Member of the Kenyan Senate
- In office 28 March 2013 – 2017
- Constituency: Migori County

Member of the Kenyan Parliament
- In office 2003–2013
- Constituency: Kuria

Personal details
- Born: 10 August 1956 Kenya
- Died: 19 February 2022 (aged 65) Abuja, Nigeria
- Party: Jubilee
- Relations: Sospeter Machage Twin Brother
- Alma mater: University of Nairobi
- Profession: Medical Doctor
- Cabinet: East African Community

= Wilfred Machage =

Kenyan politician (1956–2022)

Wilfred Gisuka Machage (10 August 1956 – 19 February 2022) was a Kenyan politician.

==Biography==
Machage was first elected as Member of Parliament to represent the Kuria Constituency in 2002. He served in several government ministries as an assistant minister and was at one time appointed a cabinet minister for East African Community Affairs, Bank accounts held at Kenya Commercial Bank, where he was also an ex-officio member of the East African Legislative Assembly. In 2007, he was the Democratic Party candidate and was elected to represent the Kuria Constituency in the December 2007 Kenya parliamentary election. He served as Assistant Minister of Home Affairs' Office of Vice President, Office of the President, Health, and Roads.

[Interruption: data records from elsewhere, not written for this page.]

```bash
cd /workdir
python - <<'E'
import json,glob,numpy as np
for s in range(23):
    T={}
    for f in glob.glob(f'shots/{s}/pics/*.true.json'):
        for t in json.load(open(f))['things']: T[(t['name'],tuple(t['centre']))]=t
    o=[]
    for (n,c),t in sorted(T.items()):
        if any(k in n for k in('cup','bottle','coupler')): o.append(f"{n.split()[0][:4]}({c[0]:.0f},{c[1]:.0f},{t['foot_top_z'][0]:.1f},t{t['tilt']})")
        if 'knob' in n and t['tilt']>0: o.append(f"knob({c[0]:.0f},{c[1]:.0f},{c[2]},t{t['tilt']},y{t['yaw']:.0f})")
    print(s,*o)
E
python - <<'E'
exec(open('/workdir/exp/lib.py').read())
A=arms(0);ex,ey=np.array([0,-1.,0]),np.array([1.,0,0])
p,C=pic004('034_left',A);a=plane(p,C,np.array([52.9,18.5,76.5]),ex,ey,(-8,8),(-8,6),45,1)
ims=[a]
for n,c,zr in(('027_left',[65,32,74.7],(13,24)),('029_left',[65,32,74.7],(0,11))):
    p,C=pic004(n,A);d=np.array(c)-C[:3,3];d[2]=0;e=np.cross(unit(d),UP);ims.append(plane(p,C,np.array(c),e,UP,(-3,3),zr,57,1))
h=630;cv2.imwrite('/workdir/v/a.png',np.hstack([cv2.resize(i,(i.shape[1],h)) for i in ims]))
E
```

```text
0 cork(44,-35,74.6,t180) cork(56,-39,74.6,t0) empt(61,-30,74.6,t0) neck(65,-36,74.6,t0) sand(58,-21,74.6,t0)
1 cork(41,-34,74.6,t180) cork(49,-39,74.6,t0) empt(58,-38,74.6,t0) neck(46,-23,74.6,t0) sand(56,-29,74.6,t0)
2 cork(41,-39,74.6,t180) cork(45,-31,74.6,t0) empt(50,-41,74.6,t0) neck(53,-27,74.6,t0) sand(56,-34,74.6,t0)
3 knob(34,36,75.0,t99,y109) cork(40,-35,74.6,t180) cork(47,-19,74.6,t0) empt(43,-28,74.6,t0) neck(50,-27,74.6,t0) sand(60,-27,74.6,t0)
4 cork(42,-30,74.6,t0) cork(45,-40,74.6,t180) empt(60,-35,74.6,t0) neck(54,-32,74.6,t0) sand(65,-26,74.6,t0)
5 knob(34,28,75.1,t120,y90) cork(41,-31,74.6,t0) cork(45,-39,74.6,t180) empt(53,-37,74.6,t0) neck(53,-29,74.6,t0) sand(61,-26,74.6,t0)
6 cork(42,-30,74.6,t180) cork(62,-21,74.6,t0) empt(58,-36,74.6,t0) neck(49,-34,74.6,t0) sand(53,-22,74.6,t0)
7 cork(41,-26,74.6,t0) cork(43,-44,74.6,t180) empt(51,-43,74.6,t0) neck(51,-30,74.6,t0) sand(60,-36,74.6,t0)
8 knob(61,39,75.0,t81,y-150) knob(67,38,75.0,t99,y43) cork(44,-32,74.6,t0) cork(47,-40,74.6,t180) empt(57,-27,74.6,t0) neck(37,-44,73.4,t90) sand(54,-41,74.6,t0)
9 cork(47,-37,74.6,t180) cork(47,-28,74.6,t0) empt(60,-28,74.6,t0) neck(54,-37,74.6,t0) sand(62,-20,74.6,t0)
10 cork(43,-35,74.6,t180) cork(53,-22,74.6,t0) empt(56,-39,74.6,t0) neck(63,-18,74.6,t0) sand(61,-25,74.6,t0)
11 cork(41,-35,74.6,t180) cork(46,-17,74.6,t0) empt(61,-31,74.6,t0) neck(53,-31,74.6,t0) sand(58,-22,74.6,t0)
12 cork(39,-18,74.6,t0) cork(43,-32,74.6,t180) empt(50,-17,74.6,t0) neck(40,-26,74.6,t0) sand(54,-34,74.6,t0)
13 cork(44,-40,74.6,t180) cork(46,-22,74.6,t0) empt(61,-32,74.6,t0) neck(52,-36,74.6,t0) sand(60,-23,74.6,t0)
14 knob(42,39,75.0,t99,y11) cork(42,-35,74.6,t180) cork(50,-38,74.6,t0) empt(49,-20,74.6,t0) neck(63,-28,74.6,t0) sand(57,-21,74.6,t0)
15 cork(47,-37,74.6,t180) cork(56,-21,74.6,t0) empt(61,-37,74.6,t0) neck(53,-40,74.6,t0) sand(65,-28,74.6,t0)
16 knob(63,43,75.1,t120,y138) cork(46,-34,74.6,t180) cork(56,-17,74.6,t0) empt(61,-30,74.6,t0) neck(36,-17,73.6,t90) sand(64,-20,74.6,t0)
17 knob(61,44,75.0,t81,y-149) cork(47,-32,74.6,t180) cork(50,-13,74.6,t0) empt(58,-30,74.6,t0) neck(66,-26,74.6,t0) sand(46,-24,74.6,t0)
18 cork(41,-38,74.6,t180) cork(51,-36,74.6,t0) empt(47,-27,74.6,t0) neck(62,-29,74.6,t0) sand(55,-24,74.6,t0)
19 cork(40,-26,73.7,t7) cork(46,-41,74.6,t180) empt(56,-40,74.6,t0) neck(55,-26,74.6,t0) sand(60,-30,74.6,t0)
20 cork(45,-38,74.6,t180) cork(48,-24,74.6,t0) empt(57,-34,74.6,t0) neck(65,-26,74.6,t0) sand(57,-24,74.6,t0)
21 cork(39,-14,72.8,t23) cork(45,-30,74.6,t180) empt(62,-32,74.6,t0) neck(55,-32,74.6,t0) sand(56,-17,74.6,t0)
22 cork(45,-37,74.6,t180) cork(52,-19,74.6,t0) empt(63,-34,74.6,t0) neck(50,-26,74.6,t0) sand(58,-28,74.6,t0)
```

Machage was elected as the first senator of Migori county serving from 2012 to 2017. He was a businessman with interests in different sectors globally. He was appointed Ambassador by H.E. Uhuru Kenyatta on 27 January 2018. Machage was the Kenyan high commissioner to Nigeria and accredited to 12 other countries in central and west Africa. He died in Abuja on 19 February 2022, at the age of 65.